Embarking on this 5-day bodybuilding workout routine is your key to unlocking a powerhouse physique. Each day strategically targets specific muscle groups, ensuring a comprehensive and balanced approach to your fitness journey. Let’s delve into the details of each session, guiding you on your path to greatness.

Monday Madness: Chest and Triceps Triumph

Kicking off the week with a chest-centric workout, you’ll sculpt your pecs to perfection. The combination of incline dumbbell presses, flatbench barbell presses, and targeted triceps exercises will leave you feeling the burn and laying the foundation for a robust upper body.

Tuesday Backlash: Back and Biceps Brilliance

Tuesday is all about building a powerful back and biceps that demand attention. From lat machine pulldowns to hyper-extensions, every rep contributes to a sculpted back. Paired with biceps exercises, this day ensures a symmetrical and formidable upper body.

Midweek Mayhem: Cardio and Core Crusher

Wednesday’s focus shifts to cardio and core. Elevate your heart rate with 30-45 minutes of cardio on your choice of equipment. Then, dive into an abs workout featuring crunches and leg raises, fortifying your midsection and enhancing overall endurance.

Thunderous Thursday: Leg Day Delight

Thursday is synonymous with leg day, a cornerstone of any comprehensive workout routine. Squats, lunges, and targeted exercises for hamstrings and calves promise not just strength but a well-defined lower body that complements your upper body gains.

Flex Friday: Shoulders, Biceps, or Triceps Tumult

As the week concludes, it’s time to focus on shoulders and arms. The military barbell press, lateral raises, and superset exercises for biceps or triceps ensure that your upper body gains reach their peak, leaving you with arms that command attention.

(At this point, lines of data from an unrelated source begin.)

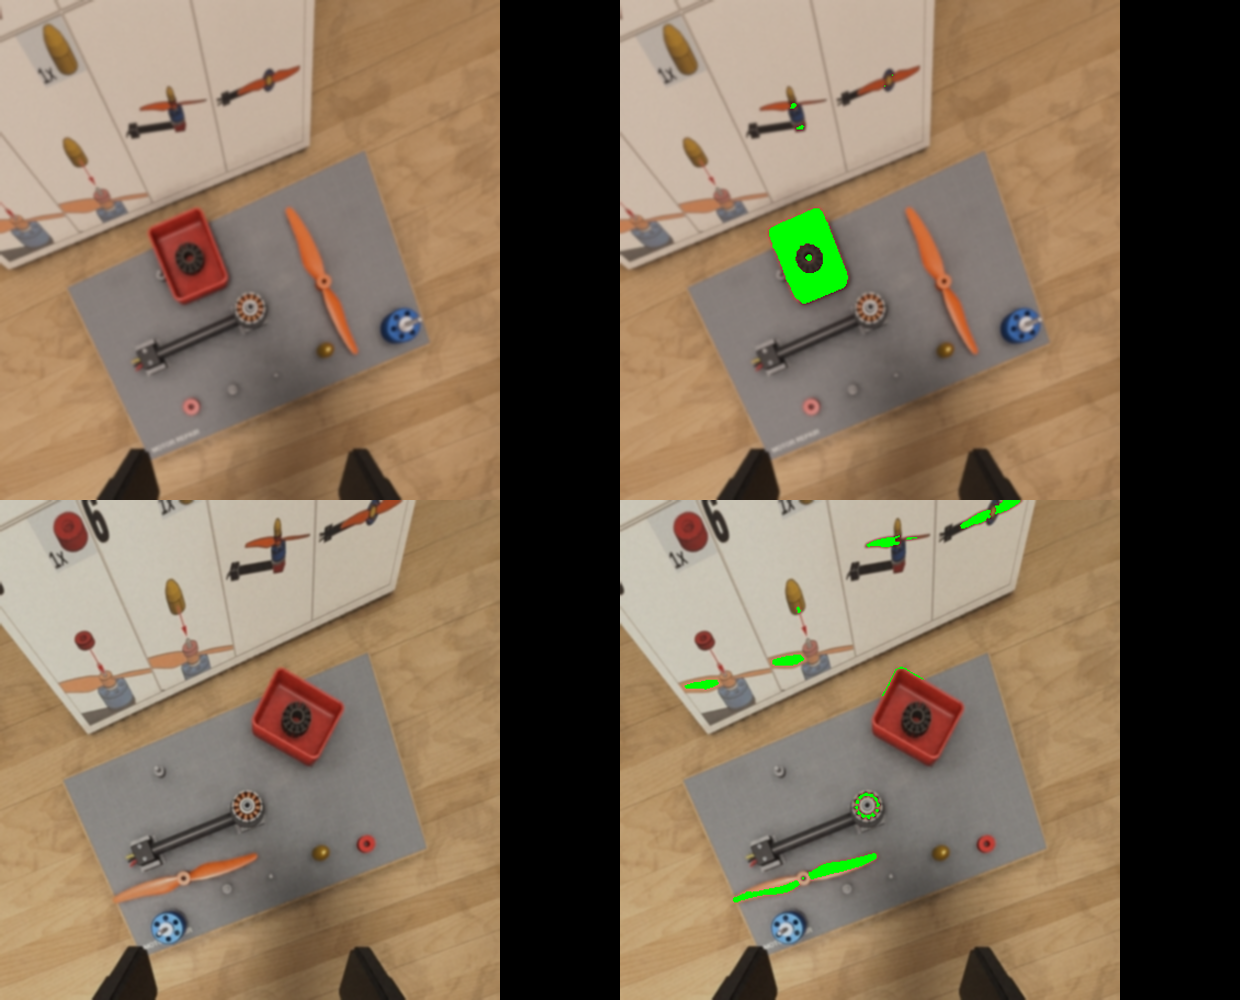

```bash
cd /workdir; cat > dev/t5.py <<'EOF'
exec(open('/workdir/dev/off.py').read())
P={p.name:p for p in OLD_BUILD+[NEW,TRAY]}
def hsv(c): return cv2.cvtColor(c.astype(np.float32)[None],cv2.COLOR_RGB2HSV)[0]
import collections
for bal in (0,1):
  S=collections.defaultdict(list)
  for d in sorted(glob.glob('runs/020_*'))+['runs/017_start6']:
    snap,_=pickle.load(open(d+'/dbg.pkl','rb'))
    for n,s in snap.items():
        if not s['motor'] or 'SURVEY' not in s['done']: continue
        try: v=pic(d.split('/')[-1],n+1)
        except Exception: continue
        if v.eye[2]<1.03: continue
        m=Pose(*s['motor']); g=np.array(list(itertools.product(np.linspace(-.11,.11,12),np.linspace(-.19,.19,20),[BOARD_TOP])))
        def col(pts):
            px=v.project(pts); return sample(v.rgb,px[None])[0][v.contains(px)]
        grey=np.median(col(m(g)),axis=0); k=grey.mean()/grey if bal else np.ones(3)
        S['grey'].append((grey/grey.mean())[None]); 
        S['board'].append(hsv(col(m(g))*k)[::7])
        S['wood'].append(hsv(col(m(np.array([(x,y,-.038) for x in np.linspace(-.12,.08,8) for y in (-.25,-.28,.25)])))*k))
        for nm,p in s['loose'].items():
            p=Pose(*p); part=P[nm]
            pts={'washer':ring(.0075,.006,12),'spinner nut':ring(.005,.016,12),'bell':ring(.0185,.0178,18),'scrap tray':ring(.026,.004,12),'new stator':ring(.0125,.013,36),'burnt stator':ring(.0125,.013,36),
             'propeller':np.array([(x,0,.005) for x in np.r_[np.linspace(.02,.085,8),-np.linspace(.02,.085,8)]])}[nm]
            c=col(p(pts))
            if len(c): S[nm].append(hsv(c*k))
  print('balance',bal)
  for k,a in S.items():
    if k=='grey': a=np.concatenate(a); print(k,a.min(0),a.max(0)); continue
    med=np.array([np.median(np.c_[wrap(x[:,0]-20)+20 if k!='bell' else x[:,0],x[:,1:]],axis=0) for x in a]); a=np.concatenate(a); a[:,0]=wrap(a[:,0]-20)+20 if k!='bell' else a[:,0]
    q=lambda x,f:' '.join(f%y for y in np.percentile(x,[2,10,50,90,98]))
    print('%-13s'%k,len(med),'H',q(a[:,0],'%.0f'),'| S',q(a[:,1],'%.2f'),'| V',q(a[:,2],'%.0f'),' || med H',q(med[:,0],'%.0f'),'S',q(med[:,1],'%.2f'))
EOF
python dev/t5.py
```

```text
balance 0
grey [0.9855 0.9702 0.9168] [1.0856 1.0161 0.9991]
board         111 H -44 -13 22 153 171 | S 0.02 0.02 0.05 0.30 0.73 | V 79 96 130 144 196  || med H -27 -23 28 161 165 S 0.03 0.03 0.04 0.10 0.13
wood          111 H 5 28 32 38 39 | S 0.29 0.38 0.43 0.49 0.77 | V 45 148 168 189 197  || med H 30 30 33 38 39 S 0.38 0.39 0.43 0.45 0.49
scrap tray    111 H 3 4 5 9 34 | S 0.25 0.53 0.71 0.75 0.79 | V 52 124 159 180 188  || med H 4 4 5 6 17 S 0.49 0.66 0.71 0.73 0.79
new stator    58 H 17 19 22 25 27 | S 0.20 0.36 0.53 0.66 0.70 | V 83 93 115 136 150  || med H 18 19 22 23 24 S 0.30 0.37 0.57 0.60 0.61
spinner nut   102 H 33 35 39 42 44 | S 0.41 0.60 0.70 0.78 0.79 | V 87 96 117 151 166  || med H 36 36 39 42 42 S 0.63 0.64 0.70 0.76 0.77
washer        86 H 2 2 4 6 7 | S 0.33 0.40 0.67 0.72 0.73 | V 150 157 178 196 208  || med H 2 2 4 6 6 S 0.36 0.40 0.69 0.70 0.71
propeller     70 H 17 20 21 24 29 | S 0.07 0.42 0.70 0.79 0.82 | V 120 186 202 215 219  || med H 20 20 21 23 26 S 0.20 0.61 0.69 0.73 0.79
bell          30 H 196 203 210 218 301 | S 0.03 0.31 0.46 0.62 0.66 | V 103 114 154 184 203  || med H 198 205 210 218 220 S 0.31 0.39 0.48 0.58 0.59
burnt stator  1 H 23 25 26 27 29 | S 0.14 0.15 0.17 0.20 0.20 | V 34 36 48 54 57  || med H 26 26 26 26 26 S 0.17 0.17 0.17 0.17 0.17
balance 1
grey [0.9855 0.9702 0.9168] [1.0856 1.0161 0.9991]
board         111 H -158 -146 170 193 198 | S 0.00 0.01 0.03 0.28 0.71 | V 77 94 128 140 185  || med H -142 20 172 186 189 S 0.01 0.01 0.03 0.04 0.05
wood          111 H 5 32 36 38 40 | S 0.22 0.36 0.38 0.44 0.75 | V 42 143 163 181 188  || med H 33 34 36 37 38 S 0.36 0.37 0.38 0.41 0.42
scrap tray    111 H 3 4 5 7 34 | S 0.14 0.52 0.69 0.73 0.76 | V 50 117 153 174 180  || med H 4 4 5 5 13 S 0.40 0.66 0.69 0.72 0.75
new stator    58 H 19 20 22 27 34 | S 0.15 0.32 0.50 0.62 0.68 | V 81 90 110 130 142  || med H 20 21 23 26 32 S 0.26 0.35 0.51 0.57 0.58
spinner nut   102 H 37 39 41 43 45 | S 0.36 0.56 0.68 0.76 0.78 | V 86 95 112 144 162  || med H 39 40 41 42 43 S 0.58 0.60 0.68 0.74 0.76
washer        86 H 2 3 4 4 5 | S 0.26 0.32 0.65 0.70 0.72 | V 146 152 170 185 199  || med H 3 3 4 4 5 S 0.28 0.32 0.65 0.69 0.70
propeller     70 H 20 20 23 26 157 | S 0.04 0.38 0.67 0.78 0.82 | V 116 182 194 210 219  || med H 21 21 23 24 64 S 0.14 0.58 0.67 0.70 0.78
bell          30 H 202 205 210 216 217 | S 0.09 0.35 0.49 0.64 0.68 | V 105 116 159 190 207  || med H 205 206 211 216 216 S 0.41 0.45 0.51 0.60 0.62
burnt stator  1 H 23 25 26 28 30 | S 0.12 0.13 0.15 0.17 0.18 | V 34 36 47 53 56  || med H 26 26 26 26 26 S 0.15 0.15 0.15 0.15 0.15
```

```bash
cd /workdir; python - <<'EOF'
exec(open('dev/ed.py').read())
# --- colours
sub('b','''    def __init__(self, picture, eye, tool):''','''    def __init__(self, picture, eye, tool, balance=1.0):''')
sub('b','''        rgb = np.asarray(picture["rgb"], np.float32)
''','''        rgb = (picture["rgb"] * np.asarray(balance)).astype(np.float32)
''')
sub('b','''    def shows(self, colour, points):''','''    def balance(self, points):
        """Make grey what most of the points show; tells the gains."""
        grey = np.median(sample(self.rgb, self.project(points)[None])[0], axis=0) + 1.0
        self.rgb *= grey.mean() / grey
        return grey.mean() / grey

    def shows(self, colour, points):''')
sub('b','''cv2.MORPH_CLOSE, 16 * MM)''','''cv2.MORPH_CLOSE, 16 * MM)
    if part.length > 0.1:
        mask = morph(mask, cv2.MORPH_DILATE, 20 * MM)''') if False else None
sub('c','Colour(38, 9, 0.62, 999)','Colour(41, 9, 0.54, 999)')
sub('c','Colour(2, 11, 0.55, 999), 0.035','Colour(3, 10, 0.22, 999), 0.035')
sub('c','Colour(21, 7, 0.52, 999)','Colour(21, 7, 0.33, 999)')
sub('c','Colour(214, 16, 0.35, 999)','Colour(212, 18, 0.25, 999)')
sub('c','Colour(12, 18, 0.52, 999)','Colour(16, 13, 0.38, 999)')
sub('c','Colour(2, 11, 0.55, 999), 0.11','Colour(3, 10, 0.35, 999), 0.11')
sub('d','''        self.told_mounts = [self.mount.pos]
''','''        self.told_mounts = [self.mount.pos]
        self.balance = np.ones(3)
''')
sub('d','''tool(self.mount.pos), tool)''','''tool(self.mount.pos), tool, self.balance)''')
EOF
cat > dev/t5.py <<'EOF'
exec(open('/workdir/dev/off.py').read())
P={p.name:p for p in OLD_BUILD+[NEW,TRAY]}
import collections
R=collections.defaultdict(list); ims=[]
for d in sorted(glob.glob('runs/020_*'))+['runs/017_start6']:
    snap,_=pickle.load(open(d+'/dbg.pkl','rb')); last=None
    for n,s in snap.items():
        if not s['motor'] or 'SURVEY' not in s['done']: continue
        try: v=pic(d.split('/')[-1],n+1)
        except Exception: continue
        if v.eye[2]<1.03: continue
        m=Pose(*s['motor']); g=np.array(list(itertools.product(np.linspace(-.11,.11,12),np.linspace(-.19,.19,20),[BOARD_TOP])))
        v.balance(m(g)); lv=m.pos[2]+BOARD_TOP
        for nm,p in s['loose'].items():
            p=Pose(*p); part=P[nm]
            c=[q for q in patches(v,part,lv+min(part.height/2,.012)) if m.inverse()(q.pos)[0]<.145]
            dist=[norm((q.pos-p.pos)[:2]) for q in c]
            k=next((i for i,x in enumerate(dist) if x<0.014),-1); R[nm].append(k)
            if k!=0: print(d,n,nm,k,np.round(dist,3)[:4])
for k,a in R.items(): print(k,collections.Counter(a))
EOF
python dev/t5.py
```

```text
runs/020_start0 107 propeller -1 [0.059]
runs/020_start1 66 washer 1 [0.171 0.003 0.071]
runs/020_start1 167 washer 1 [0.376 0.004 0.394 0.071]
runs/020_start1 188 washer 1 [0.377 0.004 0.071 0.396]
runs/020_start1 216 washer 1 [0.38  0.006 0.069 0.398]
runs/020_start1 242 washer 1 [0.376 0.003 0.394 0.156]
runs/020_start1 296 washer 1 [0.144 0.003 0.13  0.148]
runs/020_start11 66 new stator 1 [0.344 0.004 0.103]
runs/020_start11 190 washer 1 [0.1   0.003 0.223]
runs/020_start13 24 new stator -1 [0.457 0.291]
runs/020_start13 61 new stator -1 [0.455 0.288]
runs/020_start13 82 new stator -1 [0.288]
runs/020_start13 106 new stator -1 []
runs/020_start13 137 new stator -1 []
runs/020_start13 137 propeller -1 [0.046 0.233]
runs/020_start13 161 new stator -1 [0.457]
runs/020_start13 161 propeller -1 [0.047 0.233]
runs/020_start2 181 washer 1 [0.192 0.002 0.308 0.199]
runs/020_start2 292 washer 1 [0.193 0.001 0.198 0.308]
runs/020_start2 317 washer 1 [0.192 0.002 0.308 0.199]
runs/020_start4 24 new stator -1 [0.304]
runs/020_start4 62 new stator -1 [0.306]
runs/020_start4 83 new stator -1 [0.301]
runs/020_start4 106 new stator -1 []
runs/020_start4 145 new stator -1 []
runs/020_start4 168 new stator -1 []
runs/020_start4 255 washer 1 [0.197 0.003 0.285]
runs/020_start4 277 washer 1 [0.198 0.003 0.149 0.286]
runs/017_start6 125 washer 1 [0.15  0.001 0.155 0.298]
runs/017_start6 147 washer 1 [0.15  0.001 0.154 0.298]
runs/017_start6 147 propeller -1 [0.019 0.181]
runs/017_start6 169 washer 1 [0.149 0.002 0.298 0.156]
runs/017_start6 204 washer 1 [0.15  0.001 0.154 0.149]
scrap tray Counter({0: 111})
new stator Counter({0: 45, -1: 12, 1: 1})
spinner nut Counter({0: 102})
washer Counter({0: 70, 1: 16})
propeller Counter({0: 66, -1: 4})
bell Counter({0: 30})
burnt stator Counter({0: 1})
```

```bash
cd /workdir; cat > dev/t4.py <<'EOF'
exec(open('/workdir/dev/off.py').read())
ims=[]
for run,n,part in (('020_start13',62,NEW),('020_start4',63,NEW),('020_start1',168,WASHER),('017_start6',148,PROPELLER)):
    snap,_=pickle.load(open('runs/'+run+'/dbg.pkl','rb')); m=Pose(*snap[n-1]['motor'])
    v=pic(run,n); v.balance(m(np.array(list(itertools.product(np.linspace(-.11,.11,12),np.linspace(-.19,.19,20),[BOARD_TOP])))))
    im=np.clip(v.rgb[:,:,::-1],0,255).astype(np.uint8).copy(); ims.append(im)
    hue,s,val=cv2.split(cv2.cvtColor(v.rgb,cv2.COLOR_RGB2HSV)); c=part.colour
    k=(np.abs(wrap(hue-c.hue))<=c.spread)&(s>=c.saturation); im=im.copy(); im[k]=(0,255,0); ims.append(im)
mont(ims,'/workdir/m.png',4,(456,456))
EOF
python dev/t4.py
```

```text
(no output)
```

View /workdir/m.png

Conclusion: Unleash Your Potential

Following this 5-day bodybuilding workout routine is your roadmap to unleashing your full potential. Consistency is the key, so stay committed, make adjustments as needed, and witness the transformation of your physique. Remember, it’s not just a routine; it’s a journey to becoming the best version of yourself.


Frequently Asked Questions (FAQs)

  1. Can I modify the schedule to suit my specific goals?
    • Absolutely! Feel free to make adjustments based on your individual fitness goals and preferences.
  2. Is it necessary to follow the routine exactly as outlined?
    • While the outlined routine is effective, flexibility is crucial. Listen to your body, and make modifications as needed.
  3. How long should I rest between sets?
    • Aim for 60-90 seconds of rest between sets to optimize muscle recovery and performance.
  4. Can beginners follow this routine?
    • Beginners can use this routine with lighter weights and fewer sets. Gradually increase intensity as you gain experience.
  5. What if I miss a day in the schedule?
    • No worries! Simply resume the schedule on the next available day, ensuring consistency over time.